Foi então que em conversa na beira do rio, eu o induzi a atirar-se na água e ele o fez atendendo aos meus argumentos. Quando o encontraram, todos julgaram que ele fora vítima de afogamento natural. Guardei essa dor a vida inteira, sem revelar a ninguém a verdadeira causa da morte. Meu pobre filho! Tinha apenas sete anos...

- Não se desespere tanto minha irmã! O que você fez foi fruto de um amor enlouquecido, tentando preservar seu filho do sofrimento.

Foi um crime, mas não foi um ato de perversidade, de ódio, de fanatismo. Aprendemos aqui que Deus julga mais a intenção de que o fato em si.

- Mas como posso fazer isso? - Prepare-se! Estude enfermagem, vá às favelas, hospitais, seja professora, zeladora de alguma creche. Pergunte como poderá ser útil a nossos amigos e eles lhe dirão mil maneiras de empregar seu tempo em alívio da dor alheia.

- O senhor acha que um dia serei perdoada por esse crime tão horrível? - Claro que sim! As marcas de qualquer crime são apagadas pelo tempo, quando auxiliado pelo trabalho e a oração.

A mulher se despediu deixando leve tristeza no ar. O sentimento de culpa exigindo reparação a deixara dependente de um grupo, que dela se aproveitava através do mau uso de suas tradições. Porque não gostava do que fazia, tomava aquilo como uma punição necessária a seu espírito infrator.
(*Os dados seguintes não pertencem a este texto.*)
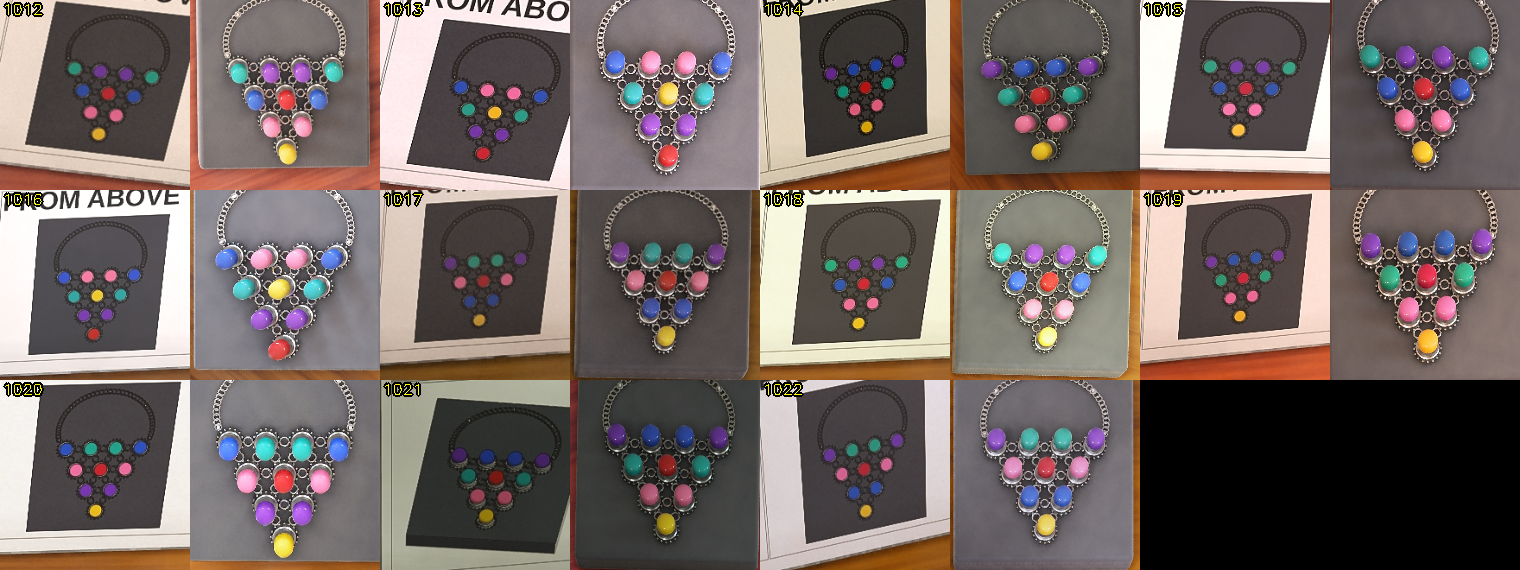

Todavia, amava o filho com uma veneração incomum. Não podemos nem devemos retirar as provas de nossos filhos. Eles vêm à Terra justamente para serem testados.Nossa missão é auxiliá-los, esclarecê-los, amá-los. Principalmente, amá-los com lucidez, pois o amor protege, disciplina, perdoa, conduz com segurança.

Lembremos de que Deus ama seus filhos, mas não lhes retira o cálice de amargura, provado inclusive pelo mais ilustre visitante a este planeta. No mais, a dor tem a função pedagógica de retomar os conteúdos ainda não assimilados, na grande escola que é a vida.

A dor ensina a voltar. E ela voltou. Um dia veio me dizer que fora apadrinhada por ciganos que cuidavam de uma colônia onde crianças abortadas eram tratadas. Mostrou-nos o lugar. Muitas tendas coloridas, berçários, sentinelas ao redor protegendo o local.

Luar de Prata é o nome da colônia dirigida por uma sábia cigana a quem chamou de mãe. - Sei que um dia vou encontrar meu filho, disse-me. - Claro que sim! E nos despedimos confiantes no trabalho e na oração.